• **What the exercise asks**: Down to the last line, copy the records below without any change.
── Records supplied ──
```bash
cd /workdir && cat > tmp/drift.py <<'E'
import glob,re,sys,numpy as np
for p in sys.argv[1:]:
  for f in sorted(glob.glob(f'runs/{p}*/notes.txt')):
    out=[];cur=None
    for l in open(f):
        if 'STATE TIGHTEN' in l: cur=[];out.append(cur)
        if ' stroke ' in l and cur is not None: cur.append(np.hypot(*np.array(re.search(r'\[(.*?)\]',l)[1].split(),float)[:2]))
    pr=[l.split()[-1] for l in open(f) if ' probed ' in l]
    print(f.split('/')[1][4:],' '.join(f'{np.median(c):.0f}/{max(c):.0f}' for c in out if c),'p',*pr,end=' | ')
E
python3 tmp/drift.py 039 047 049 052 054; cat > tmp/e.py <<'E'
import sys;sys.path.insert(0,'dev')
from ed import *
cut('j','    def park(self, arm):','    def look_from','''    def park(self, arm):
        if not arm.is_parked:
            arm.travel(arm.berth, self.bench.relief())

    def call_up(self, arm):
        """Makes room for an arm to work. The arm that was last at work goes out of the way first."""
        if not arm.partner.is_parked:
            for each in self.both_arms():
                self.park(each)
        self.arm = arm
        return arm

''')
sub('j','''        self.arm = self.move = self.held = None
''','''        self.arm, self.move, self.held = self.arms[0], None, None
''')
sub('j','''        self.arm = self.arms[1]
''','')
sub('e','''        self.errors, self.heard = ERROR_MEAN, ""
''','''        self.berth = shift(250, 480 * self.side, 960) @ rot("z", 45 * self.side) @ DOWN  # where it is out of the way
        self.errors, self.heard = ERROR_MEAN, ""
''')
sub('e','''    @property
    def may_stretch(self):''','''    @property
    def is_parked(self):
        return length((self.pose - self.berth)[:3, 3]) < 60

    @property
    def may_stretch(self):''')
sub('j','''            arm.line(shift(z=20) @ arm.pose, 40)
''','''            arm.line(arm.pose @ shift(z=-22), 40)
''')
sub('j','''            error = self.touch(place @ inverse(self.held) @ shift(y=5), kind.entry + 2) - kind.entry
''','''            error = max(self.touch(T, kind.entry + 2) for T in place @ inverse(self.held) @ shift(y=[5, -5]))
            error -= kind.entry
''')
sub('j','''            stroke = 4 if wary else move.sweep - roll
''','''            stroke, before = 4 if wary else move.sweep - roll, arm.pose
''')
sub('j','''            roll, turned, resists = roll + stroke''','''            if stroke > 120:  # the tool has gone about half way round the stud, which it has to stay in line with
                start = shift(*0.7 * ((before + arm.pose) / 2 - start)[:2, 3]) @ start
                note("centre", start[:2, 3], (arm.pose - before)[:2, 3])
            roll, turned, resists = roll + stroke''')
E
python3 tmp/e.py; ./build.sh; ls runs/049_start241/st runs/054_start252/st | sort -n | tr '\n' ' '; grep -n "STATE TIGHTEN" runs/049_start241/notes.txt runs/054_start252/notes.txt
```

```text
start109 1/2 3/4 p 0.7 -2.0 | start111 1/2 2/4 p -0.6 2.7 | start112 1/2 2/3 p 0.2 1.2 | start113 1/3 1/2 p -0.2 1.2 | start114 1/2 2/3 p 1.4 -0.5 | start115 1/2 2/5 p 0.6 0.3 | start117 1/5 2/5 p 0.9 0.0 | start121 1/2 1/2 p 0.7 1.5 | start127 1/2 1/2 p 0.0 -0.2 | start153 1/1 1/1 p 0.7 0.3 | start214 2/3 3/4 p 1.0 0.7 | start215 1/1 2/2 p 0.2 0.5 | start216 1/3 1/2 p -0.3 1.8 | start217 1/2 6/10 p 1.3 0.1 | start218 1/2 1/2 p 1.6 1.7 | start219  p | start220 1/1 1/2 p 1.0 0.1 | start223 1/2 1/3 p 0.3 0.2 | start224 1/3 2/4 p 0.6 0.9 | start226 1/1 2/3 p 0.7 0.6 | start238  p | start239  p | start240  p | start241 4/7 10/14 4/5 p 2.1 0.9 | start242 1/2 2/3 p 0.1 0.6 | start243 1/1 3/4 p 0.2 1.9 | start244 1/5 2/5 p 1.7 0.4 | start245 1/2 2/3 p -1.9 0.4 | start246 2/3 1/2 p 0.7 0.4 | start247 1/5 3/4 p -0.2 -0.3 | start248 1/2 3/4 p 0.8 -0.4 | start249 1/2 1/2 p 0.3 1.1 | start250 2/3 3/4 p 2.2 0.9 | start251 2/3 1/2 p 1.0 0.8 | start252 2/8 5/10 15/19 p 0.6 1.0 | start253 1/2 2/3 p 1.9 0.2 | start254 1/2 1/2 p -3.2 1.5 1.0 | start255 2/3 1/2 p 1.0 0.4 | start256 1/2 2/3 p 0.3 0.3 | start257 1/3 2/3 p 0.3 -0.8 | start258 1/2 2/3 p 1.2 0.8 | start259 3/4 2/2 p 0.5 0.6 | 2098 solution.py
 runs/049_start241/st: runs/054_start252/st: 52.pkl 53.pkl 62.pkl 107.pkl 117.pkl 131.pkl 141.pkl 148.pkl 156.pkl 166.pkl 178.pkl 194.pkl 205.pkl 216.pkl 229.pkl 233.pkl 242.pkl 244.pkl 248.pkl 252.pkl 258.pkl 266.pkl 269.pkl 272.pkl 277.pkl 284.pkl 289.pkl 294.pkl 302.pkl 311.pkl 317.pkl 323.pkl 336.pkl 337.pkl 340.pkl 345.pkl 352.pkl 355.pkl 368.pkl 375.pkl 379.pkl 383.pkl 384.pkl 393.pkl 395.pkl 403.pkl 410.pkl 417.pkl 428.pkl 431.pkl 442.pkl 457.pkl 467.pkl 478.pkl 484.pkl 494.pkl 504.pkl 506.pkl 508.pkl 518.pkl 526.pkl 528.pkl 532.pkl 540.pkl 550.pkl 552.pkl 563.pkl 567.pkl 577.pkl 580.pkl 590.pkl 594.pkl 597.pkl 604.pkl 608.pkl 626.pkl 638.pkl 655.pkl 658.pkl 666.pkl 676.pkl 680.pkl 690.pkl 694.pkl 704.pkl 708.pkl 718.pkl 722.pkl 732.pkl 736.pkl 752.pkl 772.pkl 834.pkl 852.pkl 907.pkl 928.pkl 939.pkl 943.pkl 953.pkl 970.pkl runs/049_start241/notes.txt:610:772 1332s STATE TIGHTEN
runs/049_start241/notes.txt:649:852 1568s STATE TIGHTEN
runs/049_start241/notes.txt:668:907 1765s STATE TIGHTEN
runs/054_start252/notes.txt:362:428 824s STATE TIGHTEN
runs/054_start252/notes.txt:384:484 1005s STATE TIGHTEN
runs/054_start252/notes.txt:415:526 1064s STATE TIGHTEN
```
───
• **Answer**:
```bash
cd /workdir && cat > tmp/drift.py <<'E'
import glob,re,sys,numpy as np
for p in sys.argv[1:]:
  for f in sorted(glob.glob(f'runs/{p}*/notes.txt')):
    out=[];cur=None
    for l in open(f):
        if 'STATE TIGHTEN' in l: cur=[];out.append(cur)
        if ' stroke ' in l and cur is not None: cur.append(np.hypot(*np.array(re.search(r'\[(.*?)\]',l)[1].split(),float)[:2]))
    pr=[l.split()[-1] for l in open(f) if ' probed ' in l]
    print(f.split('/')[1][4:],' '.join(f'{np.median(c):.0f}/{max(c):.0f}' for c in out if c),'p',*pr,end=' | ')
E
python3 tmp/drift.py 039 047 049 052 054; cat > tmp/e.py <<'E'
import sys;sys.path.insert(0,'dev')
from ed import *
cut('j','    def park(self, arm):','    def look_from','''    def park(self, arm):
        if not arm.is_parked:
            arm.travel(arm.berth, self.bench.relief())

    def call_up(self, arm):
        """Makes room for an arm to work. The arm that was last at work goes out of the way first."""
        if not arm.partner.is_parked:
            for each in self.both_arms():
                self.park(each)
        self.arm = arm
        return arm

''')
sub('j','''        self.arm = self.move = self.held = None
''','''        self.arm, self.move, self.held = self.arms[0], None, None
''')
sub('j','''        self.arm = self.arms[1]
''','')
sub('e','''        self.errors, self.heard = ERROR_MEAN, ""
''','''        self.berth = shift(250, 480 * self.side, 960) @ rot("z", 45 * self.side) @ DOWN  # where it is out of the way
        self.errors, self.heard = ERROR_MEAN, ""
''')
sub('e','''    @property
    def may_stretch(self):''','''    @property
    def is_parked(self):
        return length((self.pose - self.berth)[:3, 3]) < 60

    @property
    def may_stretch(self):''')
sub('j','''            arm.line(shift(z=20) @ arm.pose, 40)
''','''            arm.line(arm.pose @ shift(z=-22), 40)
''')
sub('j','''            error = self.touch(place @ inverse(self.held) @ shift(y=5), kind.entry + 2) - kind.entry
''','''            error = max(self.touch(T, kind.entry + 2) for T in place @ inverse(self.held) @ shift(y=[5, -5]))
            error -= kind.entry
''')
sub('j','''            stroke = 4 if wary else move.sweep - roll
''','''            stroke, before = 4 if wary else move.sweep - roll, arm.pose
''')
sub('j','''            roll, turned, resists = roll + stroke''','''            if stroke > 120:  # the tool has gone about half way round the stud, which it has to stay in line with
                start = shift(*0.7 * ((before + arm.pose) / 2 - start)[:2, 3]) @ start
                note("centre", start[:2, 3], (arm.pose - before)[:2, 3])
            roll, turned, resists = roll + stroke''')
E
python3 tmp/e.py; ./build.sh; ls runs/049_start241/st runs/054_start252/st | sort -n | tr '\n' ' '; grep -n "STATE TIGHTEN" runs/049_start241/notes.txt runs/054_start252/notes.txt
```

```text
start109 1/2 3/4 p 0.7 -2.0 | start111 1/2 2/4 p -0.6 2.7 | start112 1/2 2/3 p 0.2 1.2 | start113 1/3 1/2 p -0.2 1.2 | start114 1/2 2/3 p 1.4 -0.5 | start115 1/2 2/5 p 0.6 0.3 | start117 1/5 2/5 p 0.9 0.0 | start121 1/2 1/2 p 0.7 1.5 | start127 1/2 1/2 p 0.0 -0.2 | start153 1/1 1/1 p 0.7 0.3 | start214 2/3 3/4 p 1.0 0.7 | start215 1/1 2/2 p 0.2 0.5 | start216 1/3 1/2 p -0.3 1.8 | start217 1/2 6/10 p 1.3 0.1 | start218 1/2 1/2 p 1.6 1.7 | start219  p | start220 1/1 1/2 p 1.0 0.1 | start223 1/2 1/3 p 0.3 0.2 | start224 1/3 2/4 p 0.6 0.9 | start226 1/1 2/3 p 0.7 0.6 | start238  p | start239  p | start240  p | start241 4/7 10/14 4/5 p 2.1 0.9 | start242 1/2 2/3 p 0.1 0.6 | start243 1/1 3/4 p 0.2 1.9 | start244 1/5 2/5 p 1.7 0.4 | start245 1/2 2/3 p -1.9 0.4 | start246 2/3 1/2 p 0.7 0.4 | start247 1/5 3/4 p -0.2 -0.3 | start248 1/2 3/4 p 0.8 -0.4 | start249 1/2 1/2 p 0.3 1.1 | start250 2/3 3/4 p 2.2 0.9 | start251 2/3 1/2 p 1.0 0.8 | start252 2/8 5/10 15/19 p 0.6 1.0 | start253 1/2 2/3 p 1.9 0.2 | start254 1/2 1/2 p -3.2 1.5 1.0 | start255 2/3 1/2 p 1.0 0.4 | start256 1/2 2/3 p 0.3 0.3 | start257 1/3 2/3 p 0.3 -0.8 | start258 1/2 2/3 p 1.2 0.8 | start259 3/4 2/2 p 0.5 0.6 | 2098 solution.py
 runs/049_start241/st: runs/054_start252/st: 52.pkl 53.pkl 62.pkl 107.pkl 117.pkl 131.pkl 141.pkl 148.pkl 156.pkl 166.pkl 178.pkl 194.pkl 205.pkl 216.pkl 229.pkl 233.pkl 242.pkl 244.pkl 248.pkl 252.pkl 258.pkl 266.pkl 269.pkl 272.pkl 277.pkl 284.pkl 289.pkl 294.pkl 302.pkl 311.pkl 317.pkl 323.pkl 336.pkl 337.pkl 340.pkl 345.pkl 352.pkl 355.pkl 368.pkl 375.pkl 379.pkl 383.pkl 384.pkl 393.pkl 395.pkl 403.pkl 410.pkl 417.pkl 428.pkl 431.pkl 442.pkl 457.pkl 467.pkl 478.pkl 484.pkl 494.pkl 504.pkl 506.pkl 508.pkl 518.pkl 526.pkl 528.pkl 532.pkl 540.pkl 550.pkl 552.pkl 563.pkl 567.pkl 577.pkl 580.pkl 590.pkl 594.pkl 597.pkl 604.pkl 608.pkl 626.pkl 638.pkl 655.pkl 658.pkl 666.pkl 676.pkl 680.pkl 690.pkl 694.pkl 704.pkl 708.pkl 718.pkl 722.pkl 732.pkl 736.pkl 752.pkl 772.pkl 834.pkl 852.pkl 907.pkl 928.pkl 939.pkl 943.pkl 953.pkl 970.pkl runs/049_start241/notes.txt:610:772 1332s STATE TIGHTEN
runs/049_start241/notes.txt:649:852 1568s STATE TIGHTEN
runs/049_start241/notes.txt:668:907 1765s STATE TIGHTEN
runs/054_start252/notes.txt:362:428 824s STATE TIGHTEN
runs/054_start252/notes.txt:384:484 1005s STATE TIGHTEN
runs/054_start252/notes.txt:415:526 1064s STATE TIGHTEN
```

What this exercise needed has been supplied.